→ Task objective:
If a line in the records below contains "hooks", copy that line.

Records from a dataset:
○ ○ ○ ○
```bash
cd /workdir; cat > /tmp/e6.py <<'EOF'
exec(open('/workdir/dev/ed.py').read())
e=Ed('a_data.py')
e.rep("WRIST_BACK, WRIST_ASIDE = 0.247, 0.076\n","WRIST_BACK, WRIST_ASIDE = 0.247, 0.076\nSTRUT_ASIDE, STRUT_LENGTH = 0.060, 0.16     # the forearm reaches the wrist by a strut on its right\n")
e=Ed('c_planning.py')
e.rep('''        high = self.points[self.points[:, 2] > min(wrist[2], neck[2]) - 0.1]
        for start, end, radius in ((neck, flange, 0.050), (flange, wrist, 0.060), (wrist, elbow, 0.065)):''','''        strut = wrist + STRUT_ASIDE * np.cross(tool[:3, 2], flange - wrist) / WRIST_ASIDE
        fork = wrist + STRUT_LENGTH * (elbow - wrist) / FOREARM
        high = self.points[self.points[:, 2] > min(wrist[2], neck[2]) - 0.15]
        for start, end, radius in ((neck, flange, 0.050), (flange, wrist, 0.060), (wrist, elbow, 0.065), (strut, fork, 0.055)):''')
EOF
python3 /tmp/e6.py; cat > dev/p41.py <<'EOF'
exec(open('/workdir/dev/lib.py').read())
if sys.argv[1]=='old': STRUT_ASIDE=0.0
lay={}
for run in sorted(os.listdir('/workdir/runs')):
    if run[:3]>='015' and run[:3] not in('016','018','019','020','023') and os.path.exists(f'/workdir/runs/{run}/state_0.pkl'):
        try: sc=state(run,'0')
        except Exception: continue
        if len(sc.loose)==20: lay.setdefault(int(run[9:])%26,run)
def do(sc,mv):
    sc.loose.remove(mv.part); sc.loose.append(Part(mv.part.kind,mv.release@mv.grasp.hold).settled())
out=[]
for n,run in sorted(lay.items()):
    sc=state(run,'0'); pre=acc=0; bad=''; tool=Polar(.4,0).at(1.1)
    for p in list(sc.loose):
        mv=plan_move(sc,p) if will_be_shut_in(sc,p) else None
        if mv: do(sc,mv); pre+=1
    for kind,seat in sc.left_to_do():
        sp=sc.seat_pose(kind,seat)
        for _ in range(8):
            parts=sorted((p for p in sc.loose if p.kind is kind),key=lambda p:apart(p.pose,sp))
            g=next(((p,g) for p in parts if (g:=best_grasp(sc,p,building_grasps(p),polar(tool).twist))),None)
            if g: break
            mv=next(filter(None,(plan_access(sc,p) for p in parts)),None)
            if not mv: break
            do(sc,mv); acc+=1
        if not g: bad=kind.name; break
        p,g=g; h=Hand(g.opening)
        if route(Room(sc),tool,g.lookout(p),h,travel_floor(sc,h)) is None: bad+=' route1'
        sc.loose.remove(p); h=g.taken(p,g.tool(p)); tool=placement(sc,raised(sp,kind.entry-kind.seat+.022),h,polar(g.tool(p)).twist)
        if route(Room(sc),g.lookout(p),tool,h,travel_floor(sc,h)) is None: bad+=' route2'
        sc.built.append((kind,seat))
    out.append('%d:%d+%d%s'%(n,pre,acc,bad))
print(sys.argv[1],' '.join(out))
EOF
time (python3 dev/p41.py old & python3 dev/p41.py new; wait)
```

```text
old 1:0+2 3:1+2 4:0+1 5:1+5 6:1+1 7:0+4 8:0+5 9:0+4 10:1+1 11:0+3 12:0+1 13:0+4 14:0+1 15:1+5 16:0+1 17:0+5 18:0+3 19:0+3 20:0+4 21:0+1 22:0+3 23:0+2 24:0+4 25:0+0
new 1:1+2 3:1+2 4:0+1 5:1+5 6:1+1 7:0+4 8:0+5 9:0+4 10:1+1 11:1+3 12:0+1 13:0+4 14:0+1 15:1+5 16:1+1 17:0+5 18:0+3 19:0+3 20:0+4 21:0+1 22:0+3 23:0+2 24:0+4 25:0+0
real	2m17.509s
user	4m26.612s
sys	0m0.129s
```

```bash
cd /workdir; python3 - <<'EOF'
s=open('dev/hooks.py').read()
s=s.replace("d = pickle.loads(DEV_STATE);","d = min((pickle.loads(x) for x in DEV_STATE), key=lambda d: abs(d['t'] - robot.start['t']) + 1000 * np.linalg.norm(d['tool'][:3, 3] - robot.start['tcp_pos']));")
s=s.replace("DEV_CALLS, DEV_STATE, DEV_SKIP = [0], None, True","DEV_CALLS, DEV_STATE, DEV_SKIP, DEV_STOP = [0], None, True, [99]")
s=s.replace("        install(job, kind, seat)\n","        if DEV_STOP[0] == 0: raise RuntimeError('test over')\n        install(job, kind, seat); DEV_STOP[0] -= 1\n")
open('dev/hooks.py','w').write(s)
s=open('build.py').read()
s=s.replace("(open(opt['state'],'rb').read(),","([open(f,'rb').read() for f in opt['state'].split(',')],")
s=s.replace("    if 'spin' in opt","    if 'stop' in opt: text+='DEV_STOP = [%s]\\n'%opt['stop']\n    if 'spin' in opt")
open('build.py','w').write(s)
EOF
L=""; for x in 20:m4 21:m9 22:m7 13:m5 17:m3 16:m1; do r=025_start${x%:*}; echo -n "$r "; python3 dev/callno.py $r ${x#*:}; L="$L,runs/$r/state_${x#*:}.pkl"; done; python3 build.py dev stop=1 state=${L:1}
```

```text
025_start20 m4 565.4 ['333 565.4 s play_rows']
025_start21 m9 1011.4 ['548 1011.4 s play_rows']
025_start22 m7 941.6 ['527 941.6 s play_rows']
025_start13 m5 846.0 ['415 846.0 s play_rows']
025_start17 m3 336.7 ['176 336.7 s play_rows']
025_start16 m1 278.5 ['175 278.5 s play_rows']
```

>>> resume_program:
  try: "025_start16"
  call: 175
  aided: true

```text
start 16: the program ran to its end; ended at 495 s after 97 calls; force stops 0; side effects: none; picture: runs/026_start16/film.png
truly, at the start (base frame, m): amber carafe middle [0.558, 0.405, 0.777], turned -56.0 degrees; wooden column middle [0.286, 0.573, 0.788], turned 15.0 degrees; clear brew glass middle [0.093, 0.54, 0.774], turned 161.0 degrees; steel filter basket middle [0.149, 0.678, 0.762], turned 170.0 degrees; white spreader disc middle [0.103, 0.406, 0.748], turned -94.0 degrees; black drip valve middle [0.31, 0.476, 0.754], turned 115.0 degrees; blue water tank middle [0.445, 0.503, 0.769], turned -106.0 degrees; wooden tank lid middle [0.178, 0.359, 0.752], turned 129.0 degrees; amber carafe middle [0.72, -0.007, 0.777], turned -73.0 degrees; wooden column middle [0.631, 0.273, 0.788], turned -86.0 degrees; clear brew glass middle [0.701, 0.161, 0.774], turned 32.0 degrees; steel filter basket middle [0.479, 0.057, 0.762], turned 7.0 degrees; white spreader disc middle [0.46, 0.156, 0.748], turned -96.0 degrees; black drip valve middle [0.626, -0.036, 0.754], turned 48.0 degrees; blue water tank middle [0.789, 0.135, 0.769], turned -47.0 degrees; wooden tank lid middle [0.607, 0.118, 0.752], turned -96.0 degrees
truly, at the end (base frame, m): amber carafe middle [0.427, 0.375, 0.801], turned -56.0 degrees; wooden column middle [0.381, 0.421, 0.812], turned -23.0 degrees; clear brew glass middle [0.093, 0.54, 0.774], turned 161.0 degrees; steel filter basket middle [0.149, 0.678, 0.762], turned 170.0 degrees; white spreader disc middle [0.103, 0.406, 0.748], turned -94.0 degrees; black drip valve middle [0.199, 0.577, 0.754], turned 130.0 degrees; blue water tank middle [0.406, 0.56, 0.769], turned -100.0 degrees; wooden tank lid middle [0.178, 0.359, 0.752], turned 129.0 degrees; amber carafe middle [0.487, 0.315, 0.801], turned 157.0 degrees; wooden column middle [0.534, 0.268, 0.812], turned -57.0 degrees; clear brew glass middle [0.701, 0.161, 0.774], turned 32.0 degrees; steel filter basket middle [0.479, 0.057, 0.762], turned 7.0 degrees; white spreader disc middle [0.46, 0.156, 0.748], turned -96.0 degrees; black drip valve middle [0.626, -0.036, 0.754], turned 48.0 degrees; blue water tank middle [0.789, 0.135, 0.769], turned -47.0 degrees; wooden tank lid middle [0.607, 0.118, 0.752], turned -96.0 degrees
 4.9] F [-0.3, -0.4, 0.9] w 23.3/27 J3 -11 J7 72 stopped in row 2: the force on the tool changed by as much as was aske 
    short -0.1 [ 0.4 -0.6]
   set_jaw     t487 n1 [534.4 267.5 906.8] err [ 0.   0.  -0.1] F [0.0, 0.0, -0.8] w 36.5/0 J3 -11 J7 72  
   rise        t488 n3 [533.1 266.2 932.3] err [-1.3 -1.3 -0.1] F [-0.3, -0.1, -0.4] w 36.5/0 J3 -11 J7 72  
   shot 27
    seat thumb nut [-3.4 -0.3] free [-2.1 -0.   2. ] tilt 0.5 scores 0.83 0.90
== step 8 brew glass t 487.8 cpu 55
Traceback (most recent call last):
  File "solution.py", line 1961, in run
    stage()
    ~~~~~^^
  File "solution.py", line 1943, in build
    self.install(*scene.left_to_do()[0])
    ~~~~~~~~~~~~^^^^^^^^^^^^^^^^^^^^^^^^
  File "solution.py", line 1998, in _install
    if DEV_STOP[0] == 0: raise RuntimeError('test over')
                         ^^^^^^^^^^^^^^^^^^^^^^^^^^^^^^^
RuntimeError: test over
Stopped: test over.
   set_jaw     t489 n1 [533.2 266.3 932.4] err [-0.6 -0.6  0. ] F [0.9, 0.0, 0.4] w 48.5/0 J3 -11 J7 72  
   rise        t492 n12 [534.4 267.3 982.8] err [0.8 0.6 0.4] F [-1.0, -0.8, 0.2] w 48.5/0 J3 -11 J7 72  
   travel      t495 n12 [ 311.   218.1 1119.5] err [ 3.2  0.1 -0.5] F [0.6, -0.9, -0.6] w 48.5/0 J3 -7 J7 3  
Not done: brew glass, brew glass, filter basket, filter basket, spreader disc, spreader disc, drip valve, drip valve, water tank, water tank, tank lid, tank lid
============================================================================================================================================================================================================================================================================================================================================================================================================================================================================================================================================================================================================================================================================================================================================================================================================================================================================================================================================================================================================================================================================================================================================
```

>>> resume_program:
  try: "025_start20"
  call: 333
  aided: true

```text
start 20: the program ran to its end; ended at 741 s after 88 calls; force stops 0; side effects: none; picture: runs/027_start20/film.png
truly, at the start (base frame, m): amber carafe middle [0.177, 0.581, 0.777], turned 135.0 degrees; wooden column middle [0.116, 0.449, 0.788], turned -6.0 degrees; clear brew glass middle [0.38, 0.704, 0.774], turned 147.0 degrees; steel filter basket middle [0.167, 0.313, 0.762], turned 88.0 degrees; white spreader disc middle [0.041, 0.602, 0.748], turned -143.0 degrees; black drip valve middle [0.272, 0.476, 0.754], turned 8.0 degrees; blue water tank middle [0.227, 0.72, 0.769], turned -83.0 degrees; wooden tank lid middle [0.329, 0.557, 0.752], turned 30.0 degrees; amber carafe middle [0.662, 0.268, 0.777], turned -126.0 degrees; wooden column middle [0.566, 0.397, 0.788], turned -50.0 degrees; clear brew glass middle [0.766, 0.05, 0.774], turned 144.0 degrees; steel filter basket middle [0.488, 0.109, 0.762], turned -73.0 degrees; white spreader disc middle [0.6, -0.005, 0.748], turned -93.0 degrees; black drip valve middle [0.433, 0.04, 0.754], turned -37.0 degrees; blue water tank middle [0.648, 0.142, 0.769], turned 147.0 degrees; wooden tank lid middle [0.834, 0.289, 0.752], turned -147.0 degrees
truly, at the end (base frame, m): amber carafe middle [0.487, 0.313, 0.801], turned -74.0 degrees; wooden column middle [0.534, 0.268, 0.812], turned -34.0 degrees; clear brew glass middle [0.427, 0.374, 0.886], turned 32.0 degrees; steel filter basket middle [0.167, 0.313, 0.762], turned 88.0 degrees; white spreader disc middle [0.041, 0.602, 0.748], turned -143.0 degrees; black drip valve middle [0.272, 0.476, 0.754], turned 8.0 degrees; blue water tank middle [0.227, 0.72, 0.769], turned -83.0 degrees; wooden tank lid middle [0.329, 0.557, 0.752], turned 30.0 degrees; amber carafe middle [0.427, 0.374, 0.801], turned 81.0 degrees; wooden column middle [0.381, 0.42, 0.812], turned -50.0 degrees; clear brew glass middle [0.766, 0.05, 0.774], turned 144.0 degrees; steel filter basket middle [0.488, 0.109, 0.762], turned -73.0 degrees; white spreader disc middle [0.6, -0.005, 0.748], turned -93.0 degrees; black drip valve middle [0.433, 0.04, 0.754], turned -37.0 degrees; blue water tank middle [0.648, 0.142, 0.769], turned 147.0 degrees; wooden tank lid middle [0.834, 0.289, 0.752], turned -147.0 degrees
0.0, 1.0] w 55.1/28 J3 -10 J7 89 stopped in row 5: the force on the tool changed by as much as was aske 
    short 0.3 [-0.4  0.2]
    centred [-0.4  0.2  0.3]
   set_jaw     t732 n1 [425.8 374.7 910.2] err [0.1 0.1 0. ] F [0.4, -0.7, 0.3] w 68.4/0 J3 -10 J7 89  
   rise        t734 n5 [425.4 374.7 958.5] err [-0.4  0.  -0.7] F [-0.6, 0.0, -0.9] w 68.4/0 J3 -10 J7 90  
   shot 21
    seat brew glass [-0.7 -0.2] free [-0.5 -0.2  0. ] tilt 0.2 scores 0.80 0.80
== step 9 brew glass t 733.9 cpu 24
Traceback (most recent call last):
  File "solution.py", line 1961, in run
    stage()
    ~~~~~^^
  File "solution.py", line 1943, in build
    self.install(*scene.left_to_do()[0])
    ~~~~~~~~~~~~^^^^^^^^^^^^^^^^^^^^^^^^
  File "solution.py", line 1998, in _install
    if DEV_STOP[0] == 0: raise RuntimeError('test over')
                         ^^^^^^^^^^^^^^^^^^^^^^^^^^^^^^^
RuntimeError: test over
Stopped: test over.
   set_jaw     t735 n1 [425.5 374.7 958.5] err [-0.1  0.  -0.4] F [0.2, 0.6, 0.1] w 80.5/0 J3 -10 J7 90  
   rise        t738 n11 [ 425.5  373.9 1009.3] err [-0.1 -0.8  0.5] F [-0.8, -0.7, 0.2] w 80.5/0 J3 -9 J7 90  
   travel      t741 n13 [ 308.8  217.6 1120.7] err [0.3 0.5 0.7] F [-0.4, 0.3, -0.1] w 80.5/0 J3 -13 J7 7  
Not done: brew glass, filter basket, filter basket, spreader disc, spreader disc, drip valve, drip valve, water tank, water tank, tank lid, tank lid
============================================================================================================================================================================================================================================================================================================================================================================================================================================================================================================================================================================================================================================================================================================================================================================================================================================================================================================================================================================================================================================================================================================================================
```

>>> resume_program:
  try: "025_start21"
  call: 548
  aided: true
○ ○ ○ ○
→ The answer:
s=open('dev/hooks.py').read()
open('dev/hooks.py','w').write(s)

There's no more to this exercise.